Unsurprisingly, when the return distribution is approximately symmetric, the lowest MSE is obtained by estimating the semivariance as half of the sample variance. When the skewness is equal to −0.44, the sample semivariance only has a lower MSE with an estimation window of about 800 periods or more. With a skew equal to 0.42, the sample semivariance becomes competitive with just 300 periods. Finally, with a very positive skew of 2.79, the MSE of the sample semivariance is always lower than that of the sample variance divided by 2.

4.2. Two Risky Assets Setting

We now consider the case of an investor who wants to allocate his wealth between two risky assets and one risk-free asset, and can choose between mean-variance and mean-semivariance portfolio optimization, which require the estimation of a covariance and semicovariance matrix, respectively. The performance measures that we use in this setting are those in line with the objective function of an investor with mean-semivariance preferences, i.e., the downside deviation and the Sortino ratio. Analogously to the case with one asset, using the semivariance should work best if, for a given T, the returns are sufficiently skewed, or, given a non-zero skew, T is sufficiently high. In addition to the portfolios computed using the sample covariance matrix and the semicovariance matrix approximated as in Estrada (2008), we also consider the one computed with the shrinkage estimation of the covariance matrix proposed in Ledoit and Wolf (2004). Finally, we solve numerically the semivariance-based optimization problem to evaluate the impact of the approximation error.
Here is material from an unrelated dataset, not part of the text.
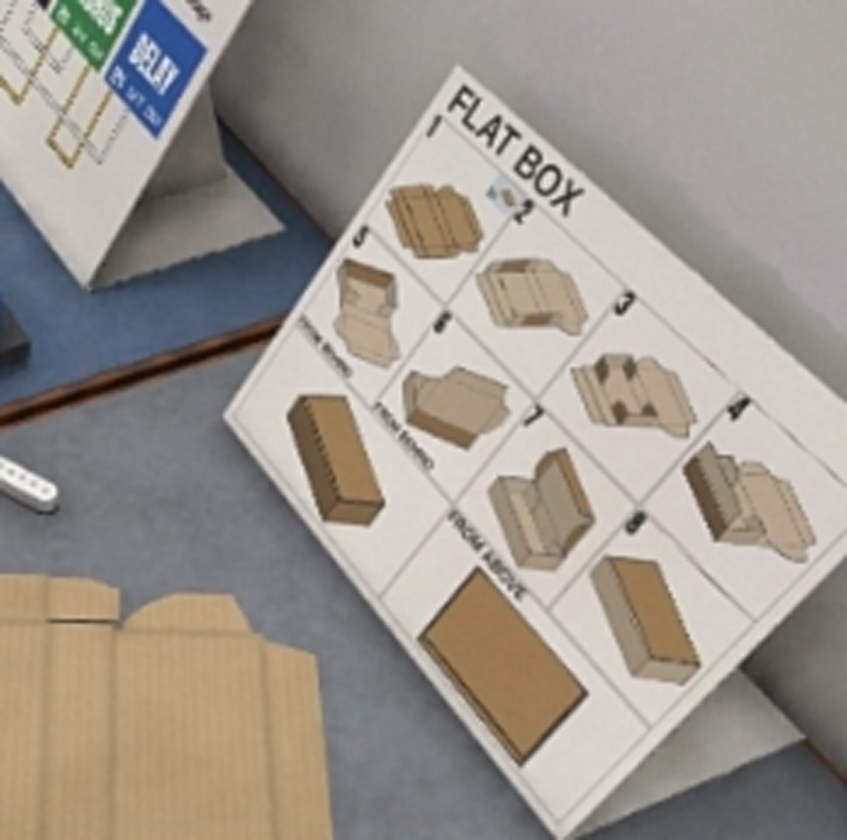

First, we test the ability of the different strategies to minimize the downside deviation. Therefore, we do not consider the mean, and we compute the minimum variance and minimum semivariance portfolios, using the inputs described above. We apply the strategies on series of 500,000 returns generated by drawing with replacement from monthly returns provided by the CRSP dataset, using pairs of stocks with virtually zero (Kansas City Southern and General Electric), negative (Edison International and Tri-continental Corporation), positive (J. C. Penney and Aerojet Rocketdyne Holdings Inc), and very positive (Ashland and Ford) skewness. We set the benchmark B equal to the risk-free rate, which is obtained from the Fama-French factors and drawn with replacement together with the risky assets’ returns.4 We compute the four portfolios using rolling windows of 120, 180, 240, and then up to 840 periods with steps of 120, and compute the downside deviation out-of-sample. Figure 4 shows the results.
As expected, when the asset returns show (almost) no skewness, the lowest portfolio semivariance can be achieved by minimizing the portfolio variance, with almost no performance difference between the sample and shrinkage estimate of the covariance matrix. Computing the minimum semivariance portfolio numerically works better than the Estrada (2008) solution, but not enough to catch up with the minimum variance portfolios. The same results hold for the portfolios constructed using assets with negatively skewed returns. The relative performance of the minimum semivariance portfolio improves when the returns are positively skewed, but only the numerically optimized one achieves the lowest semivariance, and only when more than 480 periods are used for the estimation. The situation changes again with the two strongly positively skewed assets, as even the numerical minimum semivariance portfolio never beats the minimum variance portfolio computed using the shrinkage estimate of the covariance matrix. A possible explanation is that a high kurtosis (observed in the returns of the two risky assets) negatively impacts the estimation of the semicovariance matrix more than the estimation of the covariance matrix. Since high skewness and high kurtosis are typically found together (in the 100 stock dataset considered here, the correlation between return skewness and kurtosis is 0.891), this result suggests that, in empirical series, after a certain point, a higher skewness does not make semivariance optimization more attractive. In all the four cases considered, the performance loss caused by the approximation error of the Estrada (2008) solution is non-negligible, but even the numerically optimized minimum semivariance portfolio is never the best choice.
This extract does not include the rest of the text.